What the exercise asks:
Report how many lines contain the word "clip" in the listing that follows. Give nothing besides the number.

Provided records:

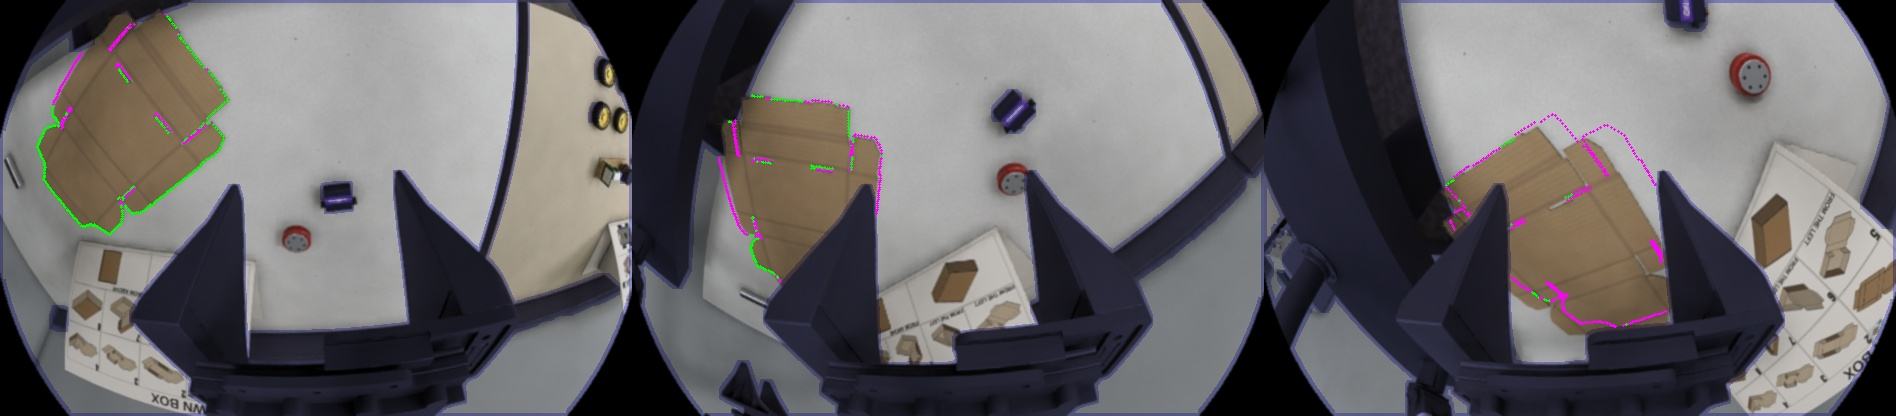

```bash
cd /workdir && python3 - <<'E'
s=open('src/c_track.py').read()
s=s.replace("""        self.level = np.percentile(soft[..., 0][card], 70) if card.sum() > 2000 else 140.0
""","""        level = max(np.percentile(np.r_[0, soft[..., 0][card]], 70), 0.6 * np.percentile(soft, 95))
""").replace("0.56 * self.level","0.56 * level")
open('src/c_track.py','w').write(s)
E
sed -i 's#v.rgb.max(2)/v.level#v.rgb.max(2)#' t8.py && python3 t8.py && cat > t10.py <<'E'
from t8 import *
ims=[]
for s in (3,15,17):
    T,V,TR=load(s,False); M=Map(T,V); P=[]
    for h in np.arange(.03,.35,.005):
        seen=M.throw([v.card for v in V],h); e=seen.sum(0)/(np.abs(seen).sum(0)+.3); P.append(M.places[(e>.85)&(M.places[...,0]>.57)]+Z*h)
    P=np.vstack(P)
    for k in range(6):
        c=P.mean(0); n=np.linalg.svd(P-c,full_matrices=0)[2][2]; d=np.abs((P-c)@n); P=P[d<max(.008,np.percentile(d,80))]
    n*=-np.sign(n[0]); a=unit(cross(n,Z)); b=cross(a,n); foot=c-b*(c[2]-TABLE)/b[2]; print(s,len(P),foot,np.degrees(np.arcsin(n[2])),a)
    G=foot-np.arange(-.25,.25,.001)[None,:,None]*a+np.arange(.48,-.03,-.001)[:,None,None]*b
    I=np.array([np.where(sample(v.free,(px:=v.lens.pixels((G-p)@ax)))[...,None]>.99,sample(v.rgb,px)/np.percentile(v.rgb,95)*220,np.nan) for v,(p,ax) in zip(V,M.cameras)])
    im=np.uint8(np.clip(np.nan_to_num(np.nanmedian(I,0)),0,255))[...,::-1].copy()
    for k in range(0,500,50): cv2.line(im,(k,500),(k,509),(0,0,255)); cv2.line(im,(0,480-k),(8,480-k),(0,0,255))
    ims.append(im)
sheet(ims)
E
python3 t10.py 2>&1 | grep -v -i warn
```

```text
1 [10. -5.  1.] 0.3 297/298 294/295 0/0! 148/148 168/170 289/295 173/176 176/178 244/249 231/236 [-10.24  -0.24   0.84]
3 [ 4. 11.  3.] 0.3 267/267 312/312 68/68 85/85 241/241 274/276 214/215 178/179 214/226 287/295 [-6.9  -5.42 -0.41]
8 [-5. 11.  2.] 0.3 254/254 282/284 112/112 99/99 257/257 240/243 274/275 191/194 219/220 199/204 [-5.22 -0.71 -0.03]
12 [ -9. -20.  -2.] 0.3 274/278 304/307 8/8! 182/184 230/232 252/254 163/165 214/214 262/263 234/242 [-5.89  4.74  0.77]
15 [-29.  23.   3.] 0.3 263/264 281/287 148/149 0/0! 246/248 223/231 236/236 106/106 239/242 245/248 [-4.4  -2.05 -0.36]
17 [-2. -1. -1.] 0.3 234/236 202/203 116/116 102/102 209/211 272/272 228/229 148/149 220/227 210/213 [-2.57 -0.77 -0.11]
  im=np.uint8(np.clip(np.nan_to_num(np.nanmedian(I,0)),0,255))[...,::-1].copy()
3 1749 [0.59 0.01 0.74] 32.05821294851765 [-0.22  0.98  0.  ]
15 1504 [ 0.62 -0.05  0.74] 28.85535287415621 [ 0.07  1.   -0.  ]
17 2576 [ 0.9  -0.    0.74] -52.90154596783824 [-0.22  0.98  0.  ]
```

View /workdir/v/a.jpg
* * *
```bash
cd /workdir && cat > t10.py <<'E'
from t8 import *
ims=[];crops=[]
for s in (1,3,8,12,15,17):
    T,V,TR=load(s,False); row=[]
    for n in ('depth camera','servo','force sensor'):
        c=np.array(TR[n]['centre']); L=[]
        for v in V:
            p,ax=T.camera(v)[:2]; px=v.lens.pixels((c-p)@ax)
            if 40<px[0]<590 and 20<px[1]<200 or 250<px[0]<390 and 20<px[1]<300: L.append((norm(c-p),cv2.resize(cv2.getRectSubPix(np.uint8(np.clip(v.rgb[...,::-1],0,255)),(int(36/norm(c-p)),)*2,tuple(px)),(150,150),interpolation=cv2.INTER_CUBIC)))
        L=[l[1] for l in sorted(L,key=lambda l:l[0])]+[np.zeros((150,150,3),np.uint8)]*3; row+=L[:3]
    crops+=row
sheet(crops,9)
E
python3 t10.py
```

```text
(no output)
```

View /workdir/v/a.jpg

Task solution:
3